An e-commerce catalog computed from a SKU file plus an inventory API:

import { defineProgrammaticAdapter } from "@act-spec/adapter-programmatic";
export default defineProgrammaticAdapter({
name: "shop-catalog",
capabilities: { level: "standard", concurrency_max: 4 },
async *enumerate(ctx) {
const skus = await readSkuFile(ctx.config.skuPath);
for (const sku of skus) yield sku;
},
async transform(sku, ctx) {
const inventory = await fetchInventory(sku.id);
return {
act_version: ctx.config.actVersion,
id: `products/${sku.slug}`,
type: "product",
title: sku.name,
summary: sku.shortDescription,
content: [
{ type: "prose", format: "markdown", text: sku.longDescription },
],
metadata: {
in_stock: inventory.qty > 0,
price_cents: sku.priceCents,
},
};
},
});

A Strict adapter contributing only metadata (a partial-emission contributor):

import { defineProgrammaticAdapter } from "@act-spec/adapter-programmatic";
export default defineProgrammaticAdapter({
name: "review-aggregator",
capabilities: {
level: "strict",
precedence: "fallback",
concurrency_max: 8,
},
async *enumerate(ctx) {
yield* await fetchReviewSummaries();
},
async transform(reviewSummary) {
return {
id: `products/${reviewSummary.slug}`,
_actPartial: true,
metadata: {
review_avg: reviewSummary.average,
review_count: reviewSummary.count,
},
};
},
});

Open questions / extension points

  • Sandboxed user code. The factory runs user code in the build’s main process with no sandbox.
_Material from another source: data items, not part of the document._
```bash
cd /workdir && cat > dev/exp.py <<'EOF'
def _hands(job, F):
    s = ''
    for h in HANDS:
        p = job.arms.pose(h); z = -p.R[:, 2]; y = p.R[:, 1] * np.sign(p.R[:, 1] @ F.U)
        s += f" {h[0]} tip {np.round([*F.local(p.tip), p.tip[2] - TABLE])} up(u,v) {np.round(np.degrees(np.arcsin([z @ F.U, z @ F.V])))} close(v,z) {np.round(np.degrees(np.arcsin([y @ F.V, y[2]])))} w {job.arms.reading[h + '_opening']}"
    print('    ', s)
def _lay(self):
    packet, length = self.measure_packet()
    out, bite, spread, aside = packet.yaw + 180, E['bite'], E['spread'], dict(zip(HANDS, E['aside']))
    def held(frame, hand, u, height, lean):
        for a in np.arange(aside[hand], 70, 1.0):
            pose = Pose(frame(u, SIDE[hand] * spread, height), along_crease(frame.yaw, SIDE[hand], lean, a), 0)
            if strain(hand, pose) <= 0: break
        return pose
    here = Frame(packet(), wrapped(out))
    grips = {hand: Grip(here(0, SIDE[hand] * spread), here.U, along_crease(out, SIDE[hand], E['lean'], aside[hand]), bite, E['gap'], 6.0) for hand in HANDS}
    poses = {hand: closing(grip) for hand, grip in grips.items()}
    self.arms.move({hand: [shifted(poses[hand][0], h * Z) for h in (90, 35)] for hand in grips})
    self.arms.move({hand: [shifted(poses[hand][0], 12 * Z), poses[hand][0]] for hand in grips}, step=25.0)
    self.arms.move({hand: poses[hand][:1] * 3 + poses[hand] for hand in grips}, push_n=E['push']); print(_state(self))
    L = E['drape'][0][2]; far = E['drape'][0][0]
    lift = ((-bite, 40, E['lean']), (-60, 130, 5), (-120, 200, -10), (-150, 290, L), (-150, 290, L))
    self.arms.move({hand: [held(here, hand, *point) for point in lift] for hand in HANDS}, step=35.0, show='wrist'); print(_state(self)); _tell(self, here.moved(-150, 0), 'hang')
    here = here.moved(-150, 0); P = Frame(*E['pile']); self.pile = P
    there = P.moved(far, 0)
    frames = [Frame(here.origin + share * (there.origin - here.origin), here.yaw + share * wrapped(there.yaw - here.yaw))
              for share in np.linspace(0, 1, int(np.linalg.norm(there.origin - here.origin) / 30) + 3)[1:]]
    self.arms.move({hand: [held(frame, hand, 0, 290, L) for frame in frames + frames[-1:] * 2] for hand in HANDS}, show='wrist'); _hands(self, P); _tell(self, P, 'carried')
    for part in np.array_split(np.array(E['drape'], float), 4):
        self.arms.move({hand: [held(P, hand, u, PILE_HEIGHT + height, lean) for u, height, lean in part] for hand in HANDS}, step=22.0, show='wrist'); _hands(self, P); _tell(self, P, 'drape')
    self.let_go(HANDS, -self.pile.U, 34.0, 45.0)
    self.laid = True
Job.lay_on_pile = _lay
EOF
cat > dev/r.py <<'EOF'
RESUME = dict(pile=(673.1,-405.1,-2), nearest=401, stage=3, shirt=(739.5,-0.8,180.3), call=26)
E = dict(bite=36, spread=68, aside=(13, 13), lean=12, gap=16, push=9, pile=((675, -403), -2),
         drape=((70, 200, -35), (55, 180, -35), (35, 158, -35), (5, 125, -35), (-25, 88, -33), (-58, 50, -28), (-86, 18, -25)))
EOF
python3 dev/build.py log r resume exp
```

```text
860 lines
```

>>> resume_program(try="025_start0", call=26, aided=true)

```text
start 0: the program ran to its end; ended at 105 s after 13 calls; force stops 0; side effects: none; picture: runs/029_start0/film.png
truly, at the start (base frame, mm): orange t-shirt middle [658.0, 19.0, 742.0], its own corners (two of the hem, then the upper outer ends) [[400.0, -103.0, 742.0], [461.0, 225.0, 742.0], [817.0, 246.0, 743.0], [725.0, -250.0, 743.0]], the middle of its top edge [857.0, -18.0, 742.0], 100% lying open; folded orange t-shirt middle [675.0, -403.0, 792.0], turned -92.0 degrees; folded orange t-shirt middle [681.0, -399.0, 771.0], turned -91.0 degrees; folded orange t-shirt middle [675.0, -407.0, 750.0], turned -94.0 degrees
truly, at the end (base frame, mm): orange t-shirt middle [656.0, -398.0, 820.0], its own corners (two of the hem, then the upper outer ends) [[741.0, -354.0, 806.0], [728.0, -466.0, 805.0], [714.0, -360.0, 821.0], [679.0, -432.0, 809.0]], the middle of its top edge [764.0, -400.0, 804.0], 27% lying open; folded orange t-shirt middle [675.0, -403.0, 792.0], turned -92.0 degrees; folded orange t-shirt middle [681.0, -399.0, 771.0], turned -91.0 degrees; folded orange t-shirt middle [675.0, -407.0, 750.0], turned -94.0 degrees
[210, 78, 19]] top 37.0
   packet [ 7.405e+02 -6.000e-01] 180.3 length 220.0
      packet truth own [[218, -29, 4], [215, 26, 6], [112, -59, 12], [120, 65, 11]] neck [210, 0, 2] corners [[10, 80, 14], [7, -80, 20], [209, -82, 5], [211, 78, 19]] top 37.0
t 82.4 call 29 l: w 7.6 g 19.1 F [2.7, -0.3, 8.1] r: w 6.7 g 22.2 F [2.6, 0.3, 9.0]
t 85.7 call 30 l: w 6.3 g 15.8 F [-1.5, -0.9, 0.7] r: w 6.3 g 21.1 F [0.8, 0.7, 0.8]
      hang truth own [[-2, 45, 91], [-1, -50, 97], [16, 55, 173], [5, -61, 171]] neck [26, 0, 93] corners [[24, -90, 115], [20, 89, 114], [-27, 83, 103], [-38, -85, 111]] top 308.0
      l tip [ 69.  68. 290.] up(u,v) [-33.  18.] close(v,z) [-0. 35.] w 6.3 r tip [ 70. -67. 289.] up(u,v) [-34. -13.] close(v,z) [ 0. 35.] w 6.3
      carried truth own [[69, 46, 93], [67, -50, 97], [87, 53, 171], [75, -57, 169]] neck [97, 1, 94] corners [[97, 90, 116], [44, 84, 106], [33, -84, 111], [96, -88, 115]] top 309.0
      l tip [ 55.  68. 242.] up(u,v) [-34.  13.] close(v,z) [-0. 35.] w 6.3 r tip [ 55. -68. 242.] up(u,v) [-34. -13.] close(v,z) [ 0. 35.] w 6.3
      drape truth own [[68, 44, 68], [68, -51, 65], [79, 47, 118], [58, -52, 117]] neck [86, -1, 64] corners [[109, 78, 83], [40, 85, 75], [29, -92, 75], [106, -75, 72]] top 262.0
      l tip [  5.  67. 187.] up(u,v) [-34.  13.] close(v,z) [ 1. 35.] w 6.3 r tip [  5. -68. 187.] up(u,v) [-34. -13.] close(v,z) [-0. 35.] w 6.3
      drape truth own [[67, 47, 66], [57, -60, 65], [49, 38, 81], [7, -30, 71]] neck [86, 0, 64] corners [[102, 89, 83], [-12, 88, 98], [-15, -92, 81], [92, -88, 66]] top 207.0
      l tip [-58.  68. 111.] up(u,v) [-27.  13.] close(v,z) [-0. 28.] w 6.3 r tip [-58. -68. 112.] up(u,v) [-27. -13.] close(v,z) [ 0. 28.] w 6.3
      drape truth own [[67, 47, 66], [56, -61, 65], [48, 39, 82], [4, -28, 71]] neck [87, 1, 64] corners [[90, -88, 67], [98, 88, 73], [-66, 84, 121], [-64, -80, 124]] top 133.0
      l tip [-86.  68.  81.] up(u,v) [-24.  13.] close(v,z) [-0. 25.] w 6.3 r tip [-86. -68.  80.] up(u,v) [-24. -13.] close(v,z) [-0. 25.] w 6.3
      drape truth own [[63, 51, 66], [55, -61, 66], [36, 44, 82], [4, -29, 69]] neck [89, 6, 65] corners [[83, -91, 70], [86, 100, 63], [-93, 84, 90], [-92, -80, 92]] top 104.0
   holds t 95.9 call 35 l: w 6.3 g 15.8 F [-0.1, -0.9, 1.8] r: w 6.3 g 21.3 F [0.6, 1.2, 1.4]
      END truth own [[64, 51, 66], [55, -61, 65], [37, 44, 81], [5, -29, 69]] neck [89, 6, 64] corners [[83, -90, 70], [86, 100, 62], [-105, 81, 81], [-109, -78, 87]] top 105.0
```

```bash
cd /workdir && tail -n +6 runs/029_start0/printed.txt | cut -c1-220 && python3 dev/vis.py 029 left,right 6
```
A v0.3 ASP could add a worker-thread isolate option for hostile-input deployments.
  • validate hook for user-side custom validation — additive ASP candidate; for now users throw from transform to signal custom failures.
  • delta shorthand comparing item arrays across runs — additive ASP candidate; for now users supply their own implementation.

Sources

  • ../wire-format/node.md for the node envelope grammar.
  • ../wire-format/etag.md for ETag derivation (the generator computes; the adapter MAY pre-compute).
  • ./i18n.md for partial-node composition with the i18n adapter.